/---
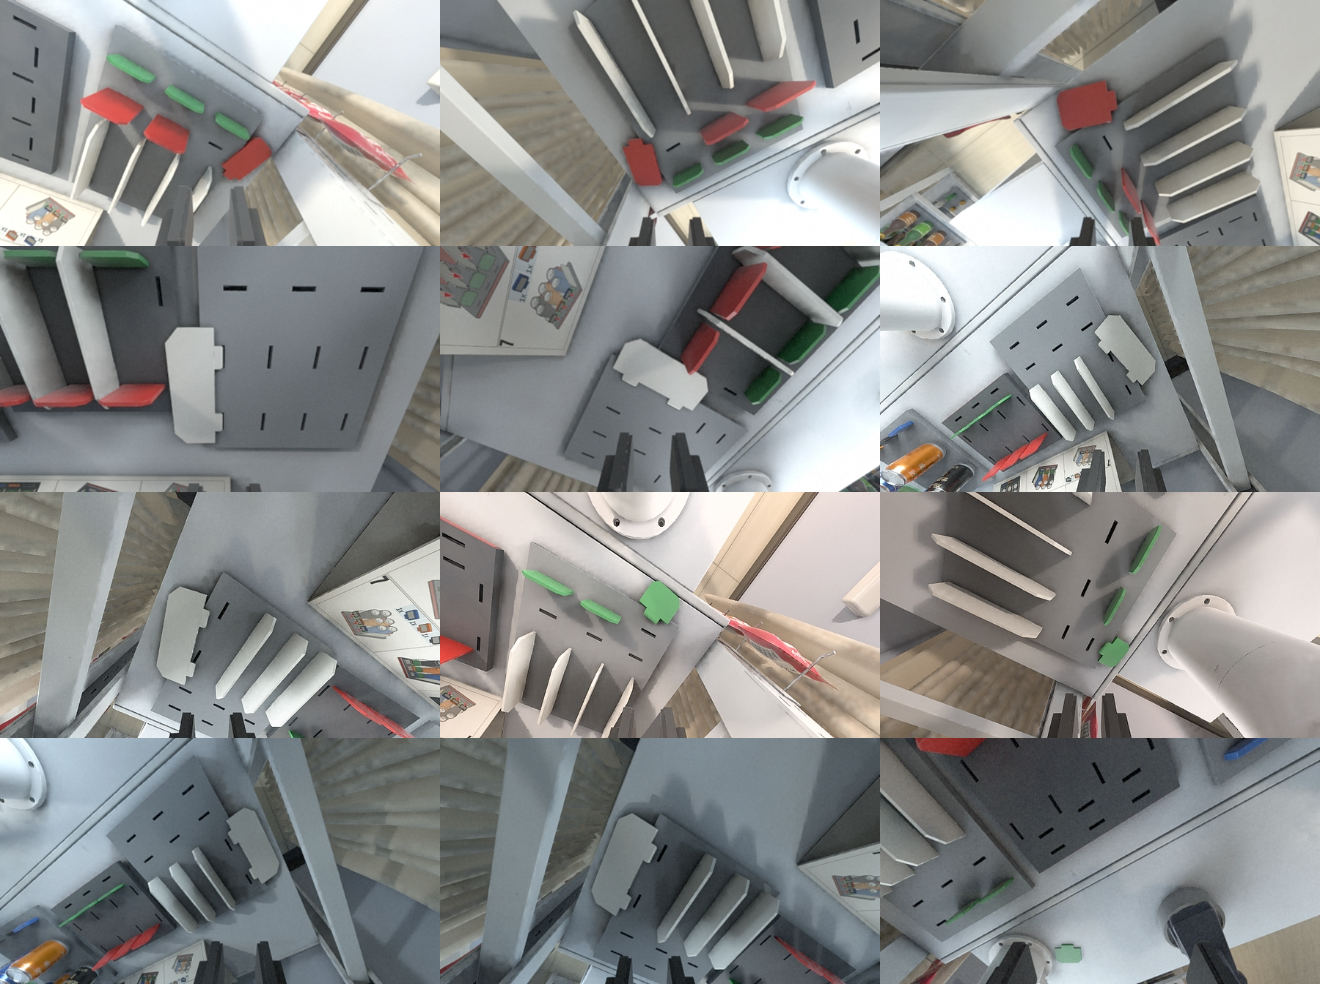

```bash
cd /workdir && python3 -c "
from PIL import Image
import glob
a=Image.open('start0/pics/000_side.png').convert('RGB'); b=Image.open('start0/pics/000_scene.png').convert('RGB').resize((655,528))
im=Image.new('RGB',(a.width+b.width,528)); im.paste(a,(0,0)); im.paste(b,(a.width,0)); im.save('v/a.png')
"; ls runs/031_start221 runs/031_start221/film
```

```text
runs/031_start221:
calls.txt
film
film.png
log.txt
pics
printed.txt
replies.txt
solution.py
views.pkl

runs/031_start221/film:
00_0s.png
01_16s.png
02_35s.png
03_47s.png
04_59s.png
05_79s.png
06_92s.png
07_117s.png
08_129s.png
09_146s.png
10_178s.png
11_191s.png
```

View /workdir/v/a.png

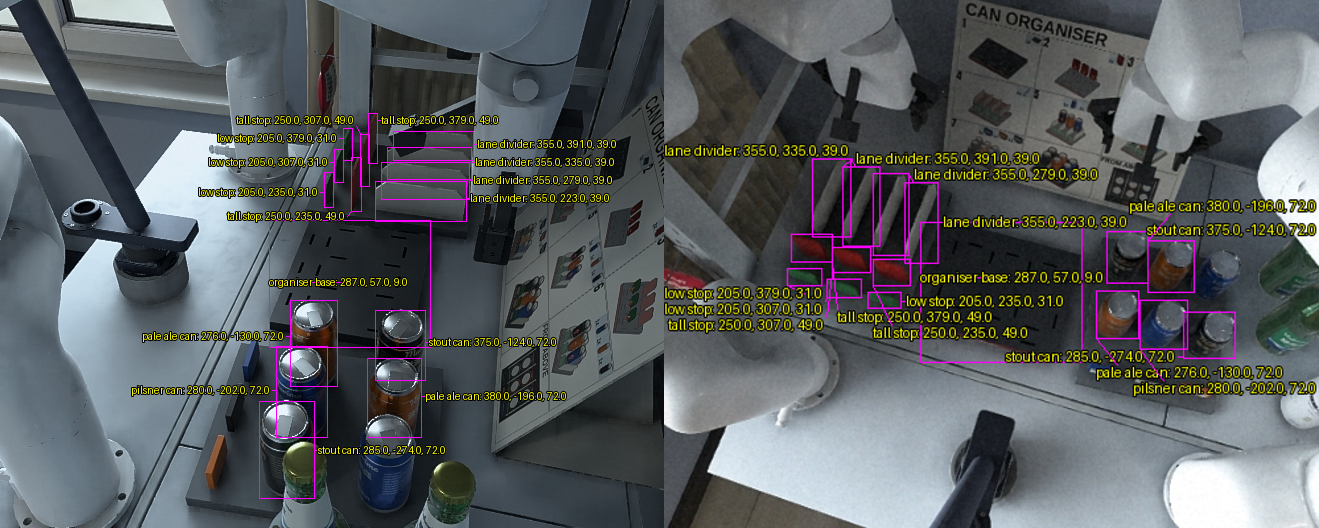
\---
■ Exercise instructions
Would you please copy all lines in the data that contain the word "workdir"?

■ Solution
cd /workdir && python3 -c "
View /workdir/v/a.png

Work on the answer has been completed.